Her ring finger is as bare as most of her. I ask, is she married?

"Do you have an issue with that?" she says. Just one reach away is the curve of her waist going down along the outline of her ass. Just that far is the shelf of each breast pushing up a dark button nipple. Just my arm away is the warm hot space where her legs come together.

I say, "No. Nope. No issues here."

Her hands come together around my top shirt button, then the next, and the next. Her hands spread the shirt back off my shoulders so it falls behind me.

"I just need you to know," I say, "since you're a doctor and everything," I say, "I might be a recovering sex addict."

Her hands spring my belt buckle, and she says, "Then just do what comes naturally."

The smell of her isn't roses or pine or lemons. It isn't anything, not even skin.

How she smells is wet.

"You don't understand," I say. "I have almost two whole days of sobriety."

The gold light shows her warm and glowy. Still, the feeling is if I kissed her my lips would stick the way they would on frozen metal. To slow things down, I think of basal cell carcinomas. I picture the bacterial skin infection impetigo. Corneal ulcers.

She pulls my face into her ear. Into my ear she whispers,

"Fine. That's very noble of you. But how about if you start your recovery tomorrow...."

She thumbs my pants off my hips and says, "I need you to put your faith in me."

And her smooth cool hands close around me.

Chapter 15

IF YOU'RE EVER IN A BIG HOTEL LOBBY, and they start to play "The Blue Danube Waltz," get the hell out. Don't think. Run.

Anymore, nothing is straightforward.

If you're ever in a hospital and they page Nurse Flamingo to the cancer ward, do not go anywhere near there. There is no Nurse Flamingo. If they page Dr. Blaze, there is no such person.

In a big hotel, that waltz means they need to evacuate the building.

In most hospitals, Nurse Flamingo means a fire. Dr. Blaze means a fire. Dr. Green means a suicide. Dr. Blue means somebody stopped breathing.

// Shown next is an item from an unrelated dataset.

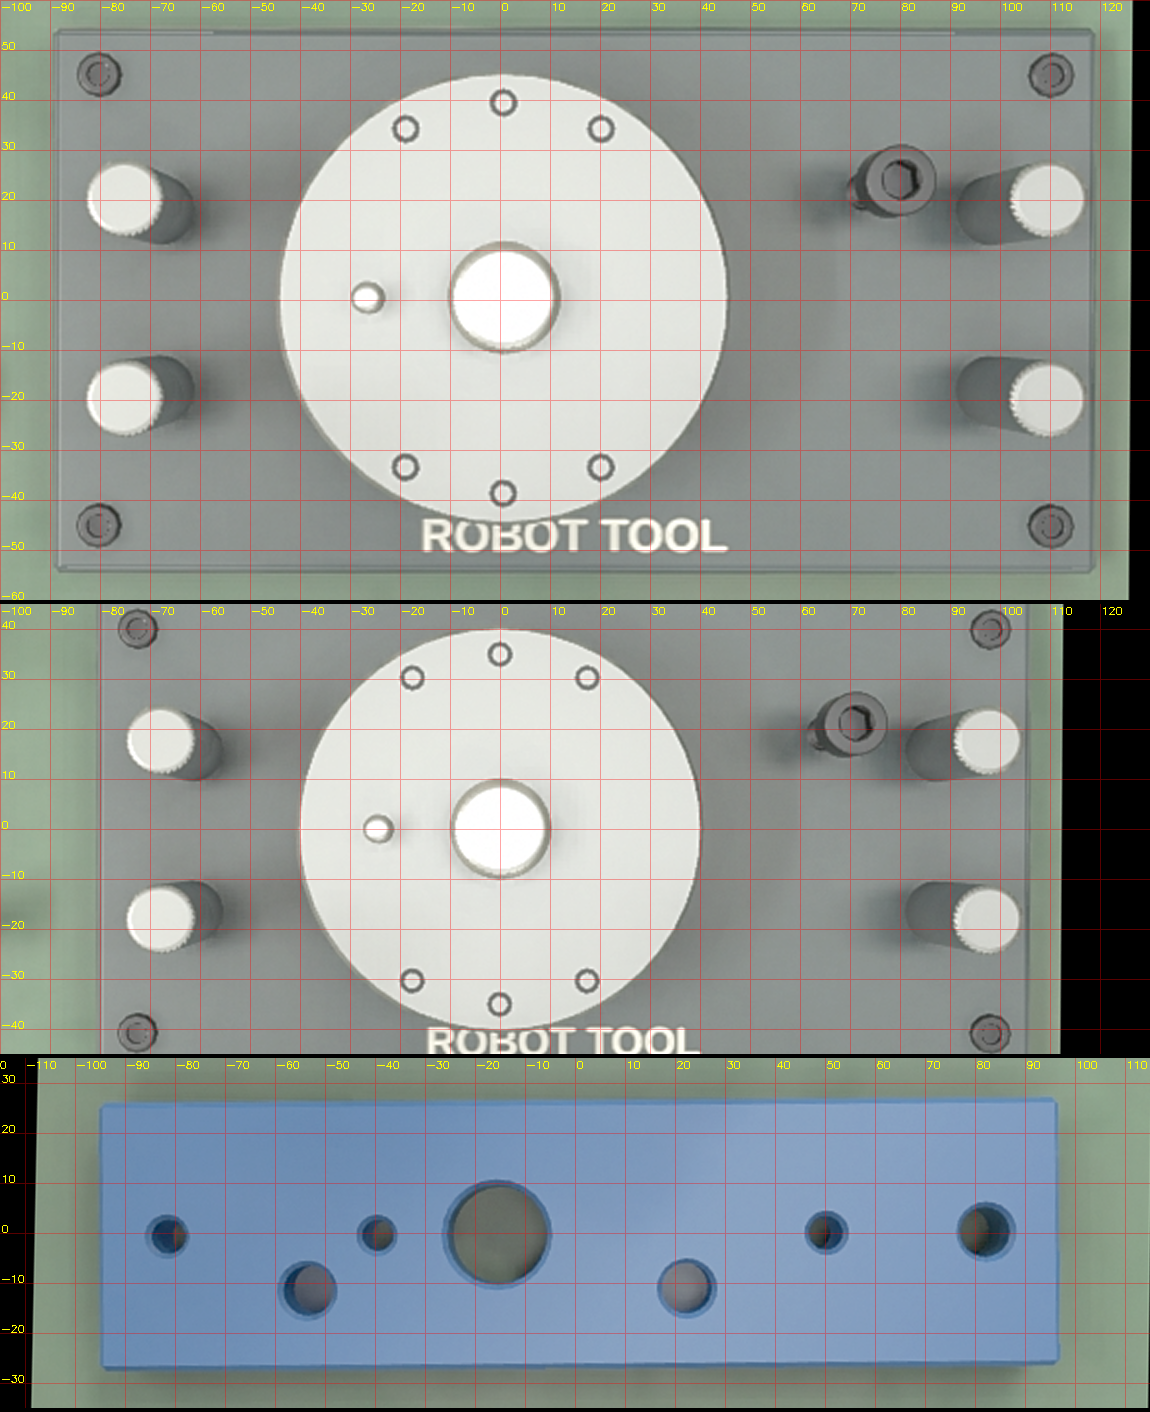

This is stuff the Mommy told the stupid little boy as they sat in traffic. This is how far back she was going nuts.

This one day, the kid had been sitting in class when a lady from the school office had come to tell him his dentist appointment was canceled. A minute later, he'd raised his hand and asked to go to the bathroom. There never was any appointment. Sure, somebody had called, saying they were from the dentist, but this was a new secret signal. He went out a side door by the cafeteria, and there she was waiting in a gold car.

This was the second time the Mommy came back to claim him.

She rolled down the window and said, "Do you know why Mommy was in jail this time?"

"For changing the hair colors?" he said.

See also: The malicious mischief.

See also: The second-degree assault.

She leaned over to open the door and never stopped talking. Not for days and days.

If you're ever in the Hard Rock Cafe, she told him, and they announce "Elvis has left the building," that means all the servers need to go to the kitchen and find out what dinner special has just sold out.

These are the things people tell you when they won't tell you the truth.

In a Broadway theater, announcing "Elvis has left the building" means a fire.

In a grocery store, paging Mr. Cash is a call for an armed security guard. Paging "Freight check to Women's Clothing" means somebody is shoplifting in that department. Other stores page a fake woman named Sheila. "Sheila to the front" means somebody is shoplifting in the front of the store. Mr. Cash and Sheila and Nurse Flamingo are always bad news.

The Mommy shut off the engine and sat with one hand gripping the steering wheel at twelve o'clock, and with her other hand she snapped her fingers for the boy to repeat stuff back to her. The insides of her nose were dark with dried blood. Twisted old tissues smeared with more old blood were on the car floor. Some blood was on the dashboard from when she sneezed. On the inside of the windshield was some more.